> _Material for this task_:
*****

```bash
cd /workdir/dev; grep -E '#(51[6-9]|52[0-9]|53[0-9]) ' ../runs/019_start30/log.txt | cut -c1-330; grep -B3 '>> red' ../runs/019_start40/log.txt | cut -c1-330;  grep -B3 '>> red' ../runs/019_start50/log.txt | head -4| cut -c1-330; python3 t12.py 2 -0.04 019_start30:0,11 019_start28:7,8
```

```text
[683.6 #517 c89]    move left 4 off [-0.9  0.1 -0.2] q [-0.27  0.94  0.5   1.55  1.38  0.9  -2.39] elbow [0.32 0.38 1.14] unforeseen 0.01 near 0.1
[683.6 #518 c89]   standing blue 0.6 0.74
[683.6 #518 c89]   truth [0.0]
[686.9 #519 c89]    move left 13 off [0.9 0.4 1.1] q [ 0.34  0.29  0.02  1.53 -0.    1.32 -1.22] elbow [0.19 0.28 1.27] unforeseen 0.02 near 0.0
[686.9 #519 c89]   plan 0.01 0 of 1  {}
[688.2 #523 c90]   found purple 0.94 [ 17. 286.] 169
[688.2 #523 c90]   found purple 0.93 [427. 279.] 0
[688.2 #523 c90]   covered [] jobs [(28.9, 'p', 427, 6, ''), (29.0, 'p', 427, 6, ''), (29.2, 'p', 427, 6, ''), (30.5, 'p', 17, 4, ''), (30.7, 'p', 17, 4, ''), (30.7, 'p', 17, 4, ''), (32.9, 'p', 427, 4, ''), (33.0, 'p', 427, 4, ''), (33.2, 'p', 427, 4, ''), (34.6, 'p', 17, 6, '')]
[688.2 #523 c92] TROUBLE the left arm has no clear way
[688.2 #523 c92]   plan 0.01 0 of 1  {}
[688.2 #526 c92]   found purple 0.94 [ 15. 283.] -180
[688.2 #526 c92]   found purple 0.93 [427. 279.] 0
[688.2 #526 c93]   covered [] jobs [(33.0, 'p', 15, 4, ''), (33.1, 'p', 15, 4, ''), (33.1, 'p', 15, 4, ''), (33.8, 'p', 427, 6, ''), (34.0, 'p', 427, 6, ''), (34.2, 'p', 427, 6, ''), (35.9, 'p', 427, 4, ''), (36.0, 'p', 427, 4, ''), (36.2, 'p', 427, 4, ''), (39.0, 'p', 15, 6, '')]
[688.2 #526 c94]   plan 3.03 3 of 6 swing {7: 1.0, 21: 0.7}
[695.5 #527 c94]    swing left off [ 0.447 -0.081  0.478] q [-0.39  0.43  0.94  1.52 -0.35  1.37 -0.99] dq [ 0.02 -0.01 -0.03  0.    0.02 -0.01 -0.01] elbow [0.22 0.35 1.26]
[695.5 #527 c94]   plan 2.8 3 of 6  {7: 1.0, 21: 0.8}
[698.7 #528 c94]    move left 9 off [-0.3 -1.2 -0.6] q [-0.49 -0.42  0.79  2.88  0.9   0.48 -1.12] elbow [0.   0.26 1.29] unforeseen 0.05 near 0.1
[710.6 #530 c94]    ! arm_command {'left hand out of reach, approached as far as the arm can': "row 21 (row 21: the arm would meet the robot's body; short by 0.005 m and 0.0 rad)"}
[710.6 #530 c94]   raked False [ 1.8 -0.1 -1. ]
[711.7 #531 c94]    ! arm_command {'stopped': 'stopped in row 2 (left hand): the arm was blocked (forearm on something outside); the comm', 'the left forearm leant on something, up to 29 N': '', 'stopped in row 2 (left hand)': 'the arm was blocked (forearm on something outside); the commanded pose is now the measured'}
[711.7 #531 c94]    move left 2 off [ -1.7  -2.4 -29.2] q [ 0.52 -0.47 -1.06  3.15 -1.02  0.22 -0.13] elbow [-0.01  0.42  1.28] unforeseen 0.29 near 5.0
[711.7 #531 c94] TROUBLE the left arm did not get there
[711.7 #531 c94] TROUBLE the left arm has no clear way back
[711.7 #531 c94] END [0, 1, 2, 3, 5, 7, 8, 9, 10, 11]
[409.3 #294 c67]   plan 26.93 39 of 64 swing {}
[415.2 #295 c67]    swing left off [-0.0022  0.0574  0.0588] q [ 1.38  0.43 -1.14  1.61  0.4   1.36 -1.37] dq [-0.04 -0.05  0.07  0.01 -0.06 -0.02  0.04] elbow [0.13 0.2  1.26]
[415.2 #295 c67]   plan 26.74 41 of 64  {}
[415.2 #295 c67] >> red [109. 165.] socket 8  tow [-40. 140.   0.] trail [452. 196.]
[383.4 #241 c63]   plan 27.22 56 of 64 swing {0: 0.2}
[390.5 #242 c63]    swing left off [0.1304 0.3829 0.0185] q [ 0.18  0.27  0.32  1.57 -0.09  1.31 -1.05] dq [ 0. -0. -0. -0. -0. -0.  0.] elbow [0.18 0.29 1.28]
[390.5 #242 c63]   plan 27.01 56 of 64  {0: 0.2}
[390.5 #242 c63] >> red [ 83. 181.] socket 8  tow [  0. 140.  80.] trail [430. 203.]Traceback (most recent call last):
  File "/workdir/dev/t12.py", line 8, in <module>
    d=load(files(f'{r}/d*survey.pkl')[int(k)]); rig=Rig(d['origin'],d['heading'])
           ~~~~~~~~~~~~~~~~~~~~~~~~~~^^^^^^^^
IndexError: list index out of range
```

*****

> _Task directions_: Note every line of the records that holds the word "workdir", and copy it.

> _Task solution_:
cd /workdir/dev; grep -E '#(51[6-9]|52[0-9]|53[0-9]) ' ../runs/019_start30/log.txt | cut -c1-330; grep -B3 '>> red' ../runs/019_start40/log.txt | cut -c1-330;  grep -B3 '>> red' ../runs/019_start50/log.txt | head -4| cut -c1-330; python3 t12.py 2 -0.04 019_start30:0,11 019_start28:7,8
  File "/workdir/dev/t12.py", line 8, in <module>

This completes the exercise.